Rechtsruck oder Polarisierung? Den Aufstieg der Rechten auf einen Begriff zu bringen, ist gar nicht so einfach

Für viele besteht kein Zweifel: Wir erleben einen deutlichen Rechtsruck. Kaum ein Artikel, kaum eine Rede, kaum ein Kneipengespräch kommt gerade ohne diese Vokabel aus. Und ja – vieles spricht für einen Rechtsruck: Die AfD steht seit Monaten in Umfragen konstant bei weit über zehn Prozent und wird aller Voraussicht nach im September in den Landtag von Mecklenburg-Vorpommern sowie ins Berliner Abgeordnetenhaus einziehen – und auch auf der Straße sind Rechte präsenter. Doch so richtig mag die Diagnose nicht stimmen. Ein Ruck beschreibt gemeinhin eine abrupte, stoßartig einsetzende Bewegung.

Doch so stoßartig und plötzlich sind der Aufstieg der AfD, die rechten Straßenmobilisierungserfolge und das offensive Auftreten der Rechten im Internet nicht. Denken wir an die vergangenen Jahre zurück, an die Debatten, ob der Islam zu Deutschland gehört, ob »Leistungsverweigerern« die staatliche Unterstützung entzogen werden sollte, ob Frauen sich doch lieber auf ihre »Mutterrolle« konzentrieren müssten, dann wird deutlich: Die Rechten können jetzt das Feld abernten, das die Sarrazins, Sloterdijks und Hermans jahrelang bestellt haben.
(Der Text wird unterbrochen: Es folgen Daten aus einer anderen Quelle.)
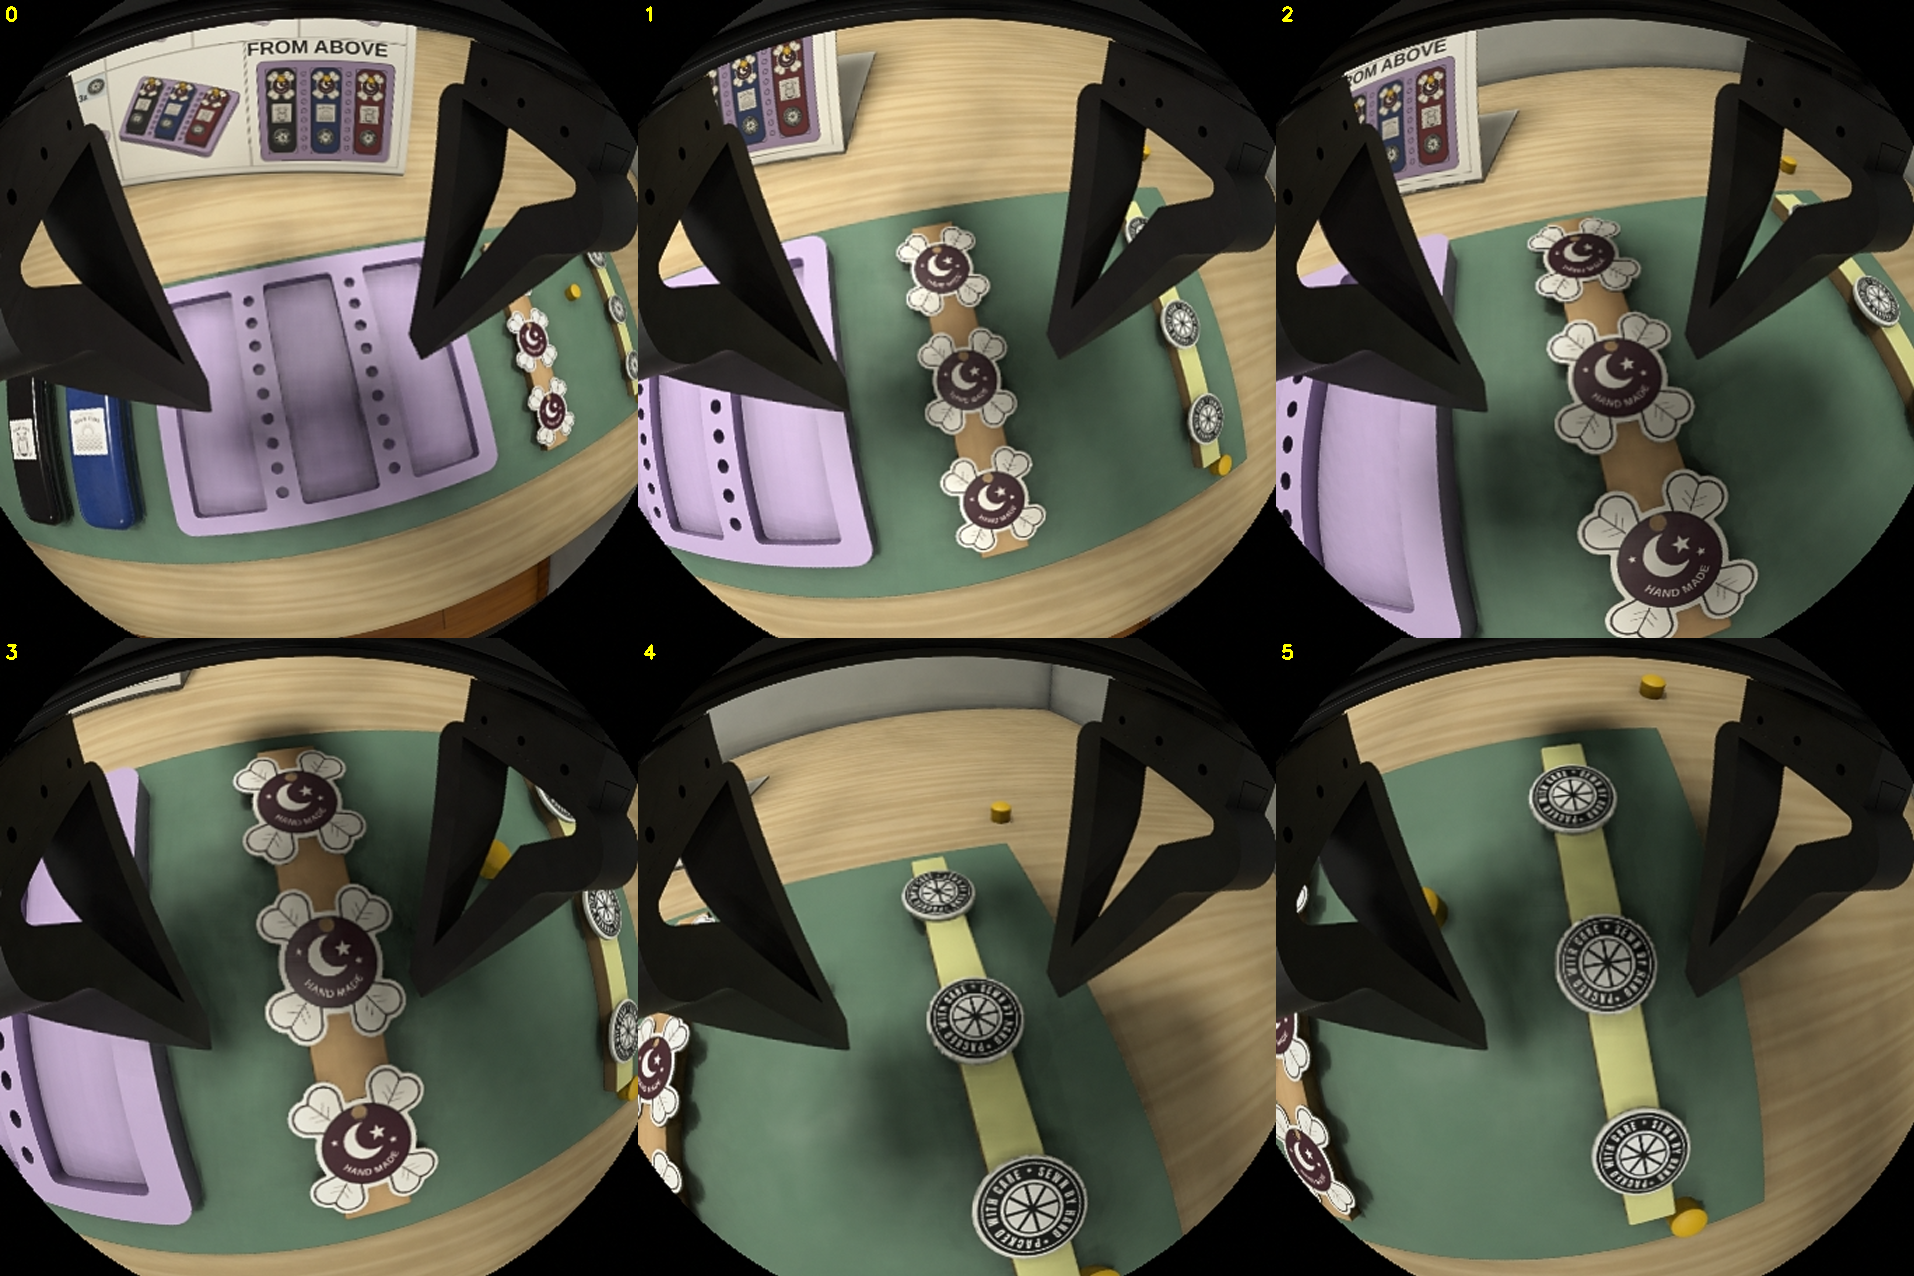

Die Mitte Juni erschienene Studie »Enthemmte Mitte« unterstützt diese Ansicht. Die sogenannten Mitte-Studien erforschen seit 2002 alle zwei Jahre »rechtsextreme Einstellungen« in Deutschland. Der Anteil derjenigen mit einer »geschlossenen rechtsextremen Einstellung« ist seit 2002 nicht gestiegen – im Gegenteil: Waren im Jahr 2002 noch 9,7 Prozent der Befragten von ihren Einstellungen als »rechtsextrem« klassifiziert, sind es im Jahr 2016 noch 5,4 Prozent. Die Abnahme rechtsextremer Einstellungen relativiert sich, da gleichzeitig die Abwertung bestimmter Gruppen – nämlich Muslime, Sinti und Roma sowie Geflüchtete – zugenommen hat. Aber zusammen genommen lässt sich auf der Ebene der Einstellungen kein plötzlicher Rechtsruck erkennen. Horst Kahrs von der Rosa Luxemburg Stiftung fasst die Ergebnisse entsprechend zusammen: »Den rechten Einstellungen folgen jetzt vermehrt auch Handlungen, z.B. Wahlentscheidungen, Demonstrationen usw.«

Nicht nur analytisch, auch politisch ist die Rede vom Rechtsruck problematisch. Sie suggeriert ein Reiz-Reaktions-Schema, nach dem Motto: Es kamen viele Flüchtlinge, dann wurden die Menschen rechts. So fällt es dann Regierungsvertreter_innen leicht, Asylrechtsverschärfungen mit Verweis auf den Aufstieg der Rechten zu begründen: Man dürfe den Rechten kein Futter geben.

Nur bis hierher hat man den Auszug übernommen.